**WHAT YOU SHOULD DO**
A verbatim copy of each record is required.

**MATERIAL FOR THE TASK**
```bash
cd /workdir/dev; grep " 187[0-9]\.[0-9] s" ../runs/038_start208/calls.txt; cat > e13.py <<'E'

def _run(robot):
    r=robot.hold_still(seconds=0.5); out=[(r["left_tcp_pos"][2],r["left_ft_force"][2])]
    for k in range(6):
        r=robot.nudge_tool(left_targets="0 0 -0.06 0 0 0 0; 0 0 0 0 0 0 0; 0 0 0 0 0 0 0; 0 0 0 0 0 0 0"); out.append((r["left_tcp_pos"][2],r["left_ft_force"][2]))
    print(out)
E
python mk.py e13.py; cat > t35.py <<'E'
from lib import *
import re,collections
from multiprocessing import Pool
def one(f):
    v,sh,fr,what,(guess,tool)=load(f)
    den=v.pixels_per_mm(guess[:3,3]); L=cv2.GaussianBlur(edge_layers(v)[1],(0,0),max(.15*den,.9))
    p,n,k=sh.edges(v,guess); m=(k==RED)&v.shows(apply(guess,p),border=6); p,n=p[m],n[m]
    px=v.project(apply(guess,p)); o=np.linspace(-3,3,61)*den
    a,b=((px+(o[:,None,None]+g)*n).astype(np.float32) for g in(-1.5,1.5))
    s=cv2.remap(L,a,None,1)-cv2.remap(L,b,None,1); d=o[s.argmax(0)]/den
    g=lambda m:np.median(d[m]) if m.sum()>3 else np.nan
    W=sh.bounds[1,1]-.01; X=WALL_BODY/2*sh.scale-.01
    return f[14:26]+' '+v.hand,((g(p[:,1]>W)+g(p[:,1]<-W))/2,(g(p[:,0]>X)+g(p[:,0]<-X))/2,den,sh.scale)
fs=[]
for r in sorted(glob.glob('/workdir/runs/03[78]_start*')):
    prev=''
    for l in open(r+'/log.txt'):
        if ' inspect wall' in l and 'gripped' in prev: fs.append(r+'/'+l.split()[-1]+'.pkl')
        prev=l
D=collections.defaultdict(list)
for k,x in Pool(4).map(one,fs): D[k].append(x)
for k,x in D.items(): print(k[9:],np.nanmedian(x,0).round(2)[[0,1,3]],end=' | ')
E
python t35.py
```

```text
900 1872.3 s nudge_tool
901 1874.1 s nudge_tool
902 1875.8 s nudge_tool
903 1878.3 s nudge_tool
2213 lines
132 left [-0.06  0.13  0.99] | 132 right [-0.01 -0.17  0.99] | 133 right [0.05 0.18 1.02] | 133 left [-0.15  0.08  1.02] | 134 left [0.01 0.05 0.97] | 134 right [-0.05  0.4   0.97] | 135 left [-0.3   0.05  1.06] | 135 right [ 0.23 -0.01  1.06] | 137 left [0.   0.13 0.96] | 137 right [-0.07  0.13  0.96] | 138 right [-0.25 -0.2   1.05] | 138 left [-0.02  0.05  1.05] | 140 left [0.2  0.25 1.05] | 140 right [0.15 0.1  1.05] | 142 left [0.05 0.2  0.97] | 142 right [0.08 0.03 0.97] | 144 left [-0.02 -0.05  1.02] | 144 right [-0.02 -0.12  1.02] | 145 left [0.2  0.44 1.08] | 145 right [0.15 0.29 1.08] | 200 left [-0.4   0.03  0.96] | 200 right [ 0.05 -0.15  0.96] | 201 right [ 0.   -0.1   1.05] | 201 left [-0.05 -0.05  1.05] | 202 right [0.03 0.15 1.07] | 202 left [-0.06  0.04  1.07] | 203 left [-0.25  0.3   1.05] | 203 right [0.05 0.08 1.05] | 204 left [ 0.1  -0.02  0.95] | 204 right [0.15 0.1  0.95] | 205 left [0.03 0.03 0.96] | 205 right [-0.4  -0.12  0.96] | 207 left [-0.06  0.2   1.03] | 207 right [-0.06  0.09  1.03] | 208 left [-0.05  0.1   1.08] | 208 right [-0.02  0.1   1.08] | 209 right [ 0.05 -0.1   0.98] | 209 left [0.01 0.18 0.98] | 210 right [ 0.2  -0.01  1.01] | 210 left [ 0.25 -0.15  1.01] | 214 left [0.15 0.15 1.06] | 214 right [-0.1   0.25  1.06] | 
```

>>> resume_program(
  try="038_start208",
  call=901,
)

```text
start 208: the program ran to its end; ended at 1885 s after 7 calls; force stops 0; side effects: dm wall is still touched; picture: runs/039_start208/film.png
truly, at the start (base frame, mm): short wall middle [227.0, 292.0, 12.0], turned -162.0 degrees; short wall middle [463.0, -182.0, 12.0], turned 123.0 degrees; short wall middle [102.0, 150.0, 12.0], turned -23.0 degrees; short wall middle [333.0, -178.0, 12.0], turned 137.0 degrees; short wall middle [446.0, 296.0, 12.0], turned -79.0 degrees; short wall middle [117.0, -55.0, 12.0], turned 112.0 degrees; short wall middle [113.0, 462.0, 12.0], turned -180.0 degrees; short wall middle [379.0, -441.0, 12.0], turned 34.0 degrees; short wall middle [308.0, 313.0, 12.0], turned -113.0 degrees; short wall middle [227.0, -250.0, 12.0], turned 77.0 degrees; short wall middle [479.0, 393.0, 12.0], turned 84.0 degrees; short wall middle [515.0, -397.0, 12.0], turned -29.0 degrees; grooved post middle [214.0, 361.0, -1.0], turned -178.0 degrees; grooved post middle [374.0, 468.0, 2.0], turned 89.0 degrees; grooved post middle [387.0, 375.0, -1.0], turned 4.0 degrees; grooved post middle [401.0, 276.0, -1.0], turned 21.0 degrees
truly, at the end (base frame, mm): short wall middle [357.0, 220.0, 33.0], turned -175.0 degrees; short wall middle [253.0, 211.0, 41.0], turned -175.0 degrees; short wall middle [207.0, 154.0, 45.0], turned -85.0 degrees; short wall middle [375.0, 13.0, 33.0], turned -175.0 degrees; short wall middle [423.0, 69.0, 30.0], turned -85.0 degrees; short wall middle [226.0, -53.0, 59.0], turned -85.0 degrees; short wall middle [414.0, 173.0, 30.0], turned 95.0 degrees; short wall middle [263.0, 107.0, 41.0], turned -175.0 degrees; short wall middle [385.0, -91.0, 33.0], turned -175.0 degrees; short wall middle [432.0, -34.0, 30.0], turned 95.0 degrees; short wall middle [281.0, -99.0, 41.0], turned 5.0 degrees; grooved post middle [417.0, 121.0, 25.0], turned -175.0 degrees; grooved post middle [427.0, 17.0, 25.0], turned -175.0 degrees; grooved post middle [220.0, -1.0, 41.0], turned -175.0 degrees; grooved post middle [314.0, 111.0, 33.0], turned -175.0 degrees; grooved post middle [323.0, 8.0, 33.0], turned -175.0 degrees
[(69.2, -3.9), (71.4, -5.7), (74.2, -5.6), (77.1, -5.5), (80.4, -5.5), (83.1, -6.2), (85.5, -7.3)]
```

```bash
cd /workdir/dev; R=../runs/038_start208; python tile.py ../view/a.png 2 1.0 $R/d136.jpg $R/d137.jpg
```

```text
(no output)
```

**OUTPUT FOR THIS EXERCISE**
```bash
cd /workdir/dev; grep " 187[0-9]\.[0-9] s" ../runs/038_start208/calls.txt; cat > e13.py <<'E'

def _run(robot):
    r=robot.hold_still(seconds=0.5); out=[(r["left_tcp_pos"][2],r["left_ft_force"][2])]
    for k in range(6):
        r=robot.nudge_tool(left_targets="0 0 -0.06 0 0 0 0; 0 0 0 0 0 0 0; 0 0 0 0 0 0 0; 0 0 0 0 0 0 0"); out.append((r["left_tcp_pos"][2],r["left_ft_force"][2]))
    print(out)
E
python mk.py e13.py; cat > t35.py <<'E'
from lib import *
import re,collections
from multiprocessing import Pool
def one(f):
    v,sh,fr,what,(guess,tool)=load(f)
    den=v.pixels_per_mm(guess[:3,3]); L=cv2.GaussianBlur(edge_layers(v)[1],(0,0),max(.15*den,.9))
    p,n,k=sh.edges(v,guess); m=(k==RED)&v.shows(apply(guess,p),border=6); p,n=p[m],n[m]
    px=v.project(apply(guess,p)); o=np.linspace(-3,3,61)*den
    a,b=((px+(o[:,None,None]+g)*n).astype(np.float32) for g in(-1.5,1.5))
    s=cv2.remap(L,a,None,1)-cv2.remap(L,b,None,1); d=o[s.argmax(0)]/den
    g=lambda m:np.median(d[m]) if m.sum()>3 else np.nan
    W=sh.bounds[1,1]-.01; X=WALL_BODY/2*sh.scale-.01
    return f[14:26]+' '+v.hand,((g(p[:,1]>W)+g(p[:,1]<-W))/2,(g(p[:,0]>X)+g(p[:,0]<-X))/2,den,sh.scale)
fs=[]
for r in sorted(glob.glob('/workdir/runs/03[78]_start*')):
    prev=''
    for l in open(r+'/log.txt'):
        if ' inspect wall' in l and 'gripped' in prev: fs.append(r+'/'+l.split()[-1]+'.pkl')
        prev=l
D=collections.defaultdict(list)
for k,x in Pool(4).map(one,fs): D[k].append(x)
for k,x in D.items(): print(k[9:],np.nanmedian(x,0).round(2)[[0,1,3]],end=' | ')
E
python t35.py
```

```text
900 1872.3 s nudge_tool
901 1874.1 s nudge_tool
902 1875.8 s nudge_tool
903 1878.3 s nudge_tool
2213 lines
132 left [-0.06  0.13  0.99] | 132 right [-0.01 -0.17  0.99] | 133 right [0.05 0.18 1.02] | 133 left [-0.15  0.08  1.02] | 134 left [0.01 0.05 0.97] | 134 right [-0.05  0.4   0.97] | 135 left [-0.3   0.05  1.06] | 135 right [ 0.23 -0.01  1.06] | 137 left [0.   0.13 0.96] | 137 right [-0.07  0.13  0.96] | 138 right [-0.25 -0.2   1.05] | 138 left [-0.02  0.05  1.05] | 140 left [0.2  0.25 1.05] | 140 right [0.15 0.1  1.05] | 142 left [0.05 0.2  0.97] | 142 right [0.08 0.03 0.97] | 144 left [-0.02 -0.05  1.02] | 144 right [-0.02 -0.12  1.02] | 145 left [0.2  0.44 1.08] | 145 right [0.15 0.29 1.08] | 200 left [-0.4   0.03  0.96] | 200 right [ 0.05 -0.15  0.96] | 201 right [ 0.   -0.1   1.05] | 201 left [-0.05 -0.05  1.05] | 202 right [0.03 0.15 1.07] | 202 left [-0.06  0.04  1.07] | 203 left [-0.25  0.3   1.05] | 203 right [0.05 0.08 1.05] | 204 left [ 0.1  -0.02  0.95] | 204 right [0.15 0.1  0.95] | 205 left [0.03 0.03 0.96] | 205 right [-0.4  -0.12  0.96] | 207 left [-0.06  0.2   1.03] | 207 right [-0.06  0.09  1.03] | 208 left [-0.05  0.1   1.08] | 208 right [-0.02  0.1   1.08] | 209 right [ 0.05 -0.1   0.98] | 209 left [0.01 0.18 0.98] | 210 right [ 0.2  -0.01  1.01] | 210 left [ 0.25 -0.15  1.01] | 214 left [0.15 0.15 1.06] | 214 right [-0.1   0.25  1.06] | 
```

>>> resume_program(
  try="038_start208",
  call=901,
)

```text
start 208: the program ran to its end; ended at 1885 s after 7 calls; force stops 0; side effects: dm wall is still touched; picture: runs/039_start208/film.png
truly, at the start (base frame, mm): short wall middle [227.0, 292.0, 12.0], turned -162.0 degrees; short wall middle [463.0, -182.0, 12.0], turned 123.0 degrees; short wall middle [102.0, 150.0, 12.0], turned -23.0 degrees; short wall middle [333.0, -178.0, 12.0], turned 137.0 degrees; short wall middle [446.0, 296.0, 12.0], turned -79.0 degrees; short wall middle [117.0, -55.0, 12.0], turned 112.0 degrees; short wall middle [113.0, 462.0, 12.0], turned -180.0 degrees; short wall middle [379.0, -441.0, 12.0], turned 34.0 degrees; short wall middle [308.0, 313.0, 12.0], turned -113.0 degrees; short wall middle [227.0, -250.0, 12.0], turned 77.0 degrees; short wall middle [479.0, 393.0, 12.0], turned 84.0 degrees; short wall middle [515.0, -397.0, 12.0], turned -29.0 degrees; grooved post middle [214.0, 361.0, -1.0], turned -178.0 degrees; grooved post middle [374.0, 468.0, 2.0], turned 89.0 degrees; grooved post middle [387.0, 375.0, -1.0], turned 4.0 degrees; grooved post middle [401.0, 276.0, -1.0], turned 21.0 degrees
truly, at the end (base frame, mm): short wall middle [357.0, 220.0, 33.0], turned -175.0 degrees; short wall middle [253.0, 211.0, 41.0], turned -175.0 degrees; short wall middle [207.0, 154.0, 45.0], turned -85.0 degrees; short wall middle [375.0, 13.0, 33.0], turned -175.0 degrees; short wall middle [423.0, 69.0, 30.0], turned -85.0 degrees; short wall middle [226.0, -53.0, 59.0], turned -85.0 degrees; short wall middle [414.0, 173.0, 30.0], turned 95.0 degrees; short wall middle [263.0, 107.0, 41.0], turned -175.0 degrees; short wall middle [385.0, -91.0, 33.0], turned -175.0 degrees; short wall middle [432.0, -34.0, 30.0], turned 95.0 degrees; short wall middle [281.0, -99.0, 41.0], turned 5.0 degrees; grooved post middle [417.0, 121.0, 25.0], turned -175.0 degrees; grooved post middle [427.0, 17.0, 25.0], turned -175.0 degrees; grooved post middle [220.0, -1.0, 41.0], turned -175.0 degrees; grooved post middle [314.0, 111.0, 33.0], turned -175.0 degrees; grooved post middle [323.0, 8.0, 33.0], turned -175.0 degrees
[(69.2, -3.9), (71.4, -5.7), (74.2, -5.6), (77.1, -5.5), (80.4, -5.5), (83.1, -6.2), (85.5, -7.3)]
```

```bash
cd /workdir/dev; R=../runs/038_start208; python tile.py ../view/a.png 2 1.0 $R/d136.jpg $R/d137.jpg
```

```text
(no output)
```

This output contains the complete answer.